I have this bookstore planned out in my mind almost to the last detail, although I sometimes fluctuate between whether to go all-inclusive or specialise in mystery fiction and also between all new books or a combination new/used.   

All of this to say that when Nothing Better than a Good Book mentioned this memoir of a couple starting a used bookstore in a small Virginia town, I had to go out and immediately order it.  This was a great opportunity to read about someone else's experience trying to do the same thing I daydream about doing myself someday.   
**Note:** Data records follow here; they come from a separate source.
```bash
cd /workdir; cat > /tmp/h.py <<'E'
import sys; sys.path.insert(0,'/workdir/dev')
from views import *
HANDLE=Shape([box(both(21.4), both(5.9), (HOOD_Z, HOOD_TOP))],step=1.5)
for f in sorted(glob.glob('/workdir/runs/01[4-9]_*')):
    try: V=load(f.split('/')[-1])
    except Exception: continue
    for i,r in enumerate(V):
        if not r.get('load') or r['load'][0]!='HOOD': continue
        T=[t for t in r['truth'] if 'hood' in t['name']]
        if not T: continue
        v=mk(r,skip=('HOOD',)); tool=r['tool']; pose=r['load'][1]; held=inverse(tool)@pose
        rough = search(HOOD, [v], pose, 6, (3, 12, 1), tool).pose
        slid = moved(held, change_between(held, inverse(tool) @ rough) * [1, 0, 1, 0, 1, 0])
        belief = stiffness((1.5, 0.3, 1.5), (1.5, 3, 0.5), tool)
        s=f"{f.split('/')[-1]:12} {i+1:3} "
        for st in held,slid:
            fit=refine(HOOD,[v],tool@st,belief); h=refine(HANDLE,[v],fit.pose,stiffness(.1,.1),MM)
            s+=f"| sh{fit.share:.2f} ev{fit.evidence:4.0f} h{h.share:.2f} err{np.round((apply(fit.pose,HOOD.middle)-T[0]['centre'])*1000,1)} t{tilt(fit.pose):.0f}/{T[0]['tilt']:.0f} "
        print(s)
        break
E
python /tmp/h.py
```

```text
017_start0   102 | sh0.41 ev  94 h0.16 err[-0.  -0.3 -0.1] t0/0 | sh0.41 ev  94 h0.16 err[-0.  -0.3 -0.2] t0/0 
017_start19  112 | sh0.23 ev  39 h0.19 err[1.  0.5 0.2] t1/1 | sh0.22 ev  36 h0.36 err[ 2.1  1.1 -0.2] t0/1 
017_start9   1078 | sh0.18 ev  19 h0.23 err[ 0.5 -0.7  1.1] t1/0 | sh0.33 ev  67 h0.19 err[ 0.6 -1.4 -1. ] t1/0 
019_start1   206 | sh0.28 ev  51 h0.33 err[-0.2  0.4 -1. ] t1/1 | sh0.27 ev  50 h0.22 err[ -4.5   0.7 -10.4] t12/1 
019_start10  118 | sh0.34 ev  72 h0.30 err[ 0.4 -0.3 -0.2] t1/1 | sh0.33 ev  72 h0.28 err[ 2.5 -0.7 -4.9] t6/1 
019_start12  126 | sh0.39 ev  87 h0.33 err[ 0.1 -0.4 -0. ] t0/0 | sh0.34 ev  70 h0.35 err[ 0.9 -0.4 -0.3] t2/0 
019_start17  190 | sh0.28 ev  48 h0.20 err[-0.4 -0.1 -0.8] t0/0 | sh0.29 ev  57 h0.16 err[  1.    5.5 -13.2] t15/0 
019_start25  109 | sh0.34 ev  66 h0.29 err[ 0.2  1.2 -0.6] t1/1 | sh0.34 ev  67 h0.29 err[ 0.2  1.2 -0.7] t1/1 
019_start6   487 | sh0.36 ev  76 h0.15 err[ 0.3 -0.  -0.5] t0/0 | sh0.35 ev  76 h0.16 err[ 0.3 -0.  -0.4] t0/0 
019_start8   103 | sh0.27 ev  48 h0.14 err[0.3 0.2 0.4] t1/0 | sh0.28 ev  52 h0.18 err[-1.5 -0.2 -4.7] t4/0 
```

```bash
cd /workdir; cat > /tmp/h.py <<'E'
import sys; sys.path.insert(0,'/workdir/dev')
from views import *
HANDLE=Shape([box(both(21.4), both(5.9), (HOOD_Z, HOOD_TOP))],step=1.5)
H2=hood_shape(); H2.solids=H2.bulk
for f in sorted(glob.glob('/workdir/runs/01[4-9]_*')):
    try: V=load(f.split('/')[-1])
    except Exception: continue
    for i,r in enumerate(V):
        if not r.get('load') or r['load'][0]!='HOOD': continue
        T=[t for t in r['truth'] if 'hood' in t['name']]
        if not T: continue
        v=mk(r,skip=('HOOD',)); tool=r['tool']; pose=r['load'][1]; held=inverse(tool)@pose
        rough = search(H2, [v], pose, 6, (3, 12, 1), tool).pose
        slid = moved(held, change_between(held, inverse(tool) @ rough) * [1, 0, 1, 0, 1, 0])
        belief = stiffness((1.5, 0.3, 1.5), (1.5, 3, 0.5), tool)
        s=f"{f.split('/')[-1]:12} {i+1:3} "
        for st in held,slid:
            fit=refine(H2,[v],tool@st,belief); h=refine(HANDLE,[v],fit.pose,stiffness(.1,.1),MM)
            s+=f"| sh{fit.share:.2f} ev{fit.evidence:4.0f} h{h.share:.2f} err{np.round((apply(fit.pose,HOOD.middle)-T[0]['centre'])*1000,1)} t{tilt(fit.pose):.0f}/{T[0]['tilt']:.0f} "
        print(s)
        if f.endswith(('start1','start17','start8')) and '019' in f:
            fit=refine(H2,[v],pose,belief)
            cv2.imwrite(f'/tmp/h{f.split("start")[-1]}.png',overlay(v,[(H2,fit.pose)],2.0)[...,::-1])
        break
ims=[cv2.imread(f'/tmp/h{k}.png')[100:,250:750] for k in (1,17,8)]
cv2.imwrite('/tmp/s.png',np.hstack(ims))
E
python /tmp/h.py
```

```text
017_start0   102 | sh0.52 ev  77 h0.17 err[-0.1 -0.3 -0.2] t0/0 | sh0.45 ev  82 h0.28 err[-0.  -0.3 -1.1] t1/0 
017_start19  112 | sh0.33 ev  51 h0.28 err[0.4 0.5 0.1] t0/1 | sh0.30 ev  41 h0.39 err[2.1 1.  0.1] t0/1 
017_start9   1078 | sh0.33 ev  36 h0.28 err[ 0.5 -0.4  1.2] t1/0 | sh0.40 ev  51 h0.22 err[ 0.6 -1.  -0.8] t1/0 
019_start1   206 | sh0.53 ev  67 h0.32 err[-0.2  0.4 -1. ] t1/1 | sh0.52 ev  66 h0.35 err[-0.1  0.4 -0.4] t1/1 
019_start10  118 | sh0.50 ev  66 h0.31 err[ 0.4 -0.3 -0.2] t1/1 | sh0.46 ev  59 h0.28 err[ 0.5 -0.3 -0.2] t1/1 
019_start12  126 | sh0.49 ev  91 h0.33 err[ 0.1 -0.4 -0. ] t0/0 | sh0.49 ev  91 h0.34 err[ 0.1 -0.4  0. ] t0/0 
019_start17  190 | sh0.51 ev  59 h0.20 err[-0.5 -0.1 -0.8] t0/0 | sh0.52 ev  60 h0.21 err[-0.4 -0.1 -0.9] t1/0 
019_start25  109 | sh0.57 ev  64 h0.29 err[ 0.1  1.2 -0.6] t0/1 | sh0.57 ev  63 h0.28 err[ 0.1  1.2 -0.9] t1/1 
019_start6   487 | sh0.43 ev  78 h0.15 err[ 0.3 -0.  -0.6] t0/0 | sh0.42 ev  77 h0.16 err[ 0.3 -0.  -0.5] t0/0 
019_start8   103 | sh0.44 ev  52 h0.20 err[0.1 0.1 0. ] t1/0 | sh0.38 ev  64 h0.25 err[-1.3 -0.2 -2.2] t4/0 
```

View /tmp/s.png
I found a lot of good stuff in here.  A lot of things I knew, being the child of a shop (flower) owner and the wife of a business owner, but a lot of stuff too that I never took into account, like the amount of emotional baggage that can often accompany a crateful of used books or just how much a bookshop can become a community center.   

There's also a fair amount of philosophising most of which was interesting and some of it a little bit defensive but all of it mostly spot-on.  Most of her defensiveness comes up when talking about ebooks and really, any bookseller would get defensive on this topic because people insist on viewing 'ebooks vs. paper' as a competition instead of what it is: a choice, an option.  I understand where she's coming from, but she protested just a bit too much.   

This is solidly a memoir about starting a bookshop and it's on the meatier side of the spectrum; it wasn't a slog at all but it wasn't a quick read either.  I had sort of expected her to veer off topic once in awhile but the focus remained tightly on starting the bookshop and the first five years of keeping it running.  I found it highly informative and interesting.  Now if I can just get my husband to read it....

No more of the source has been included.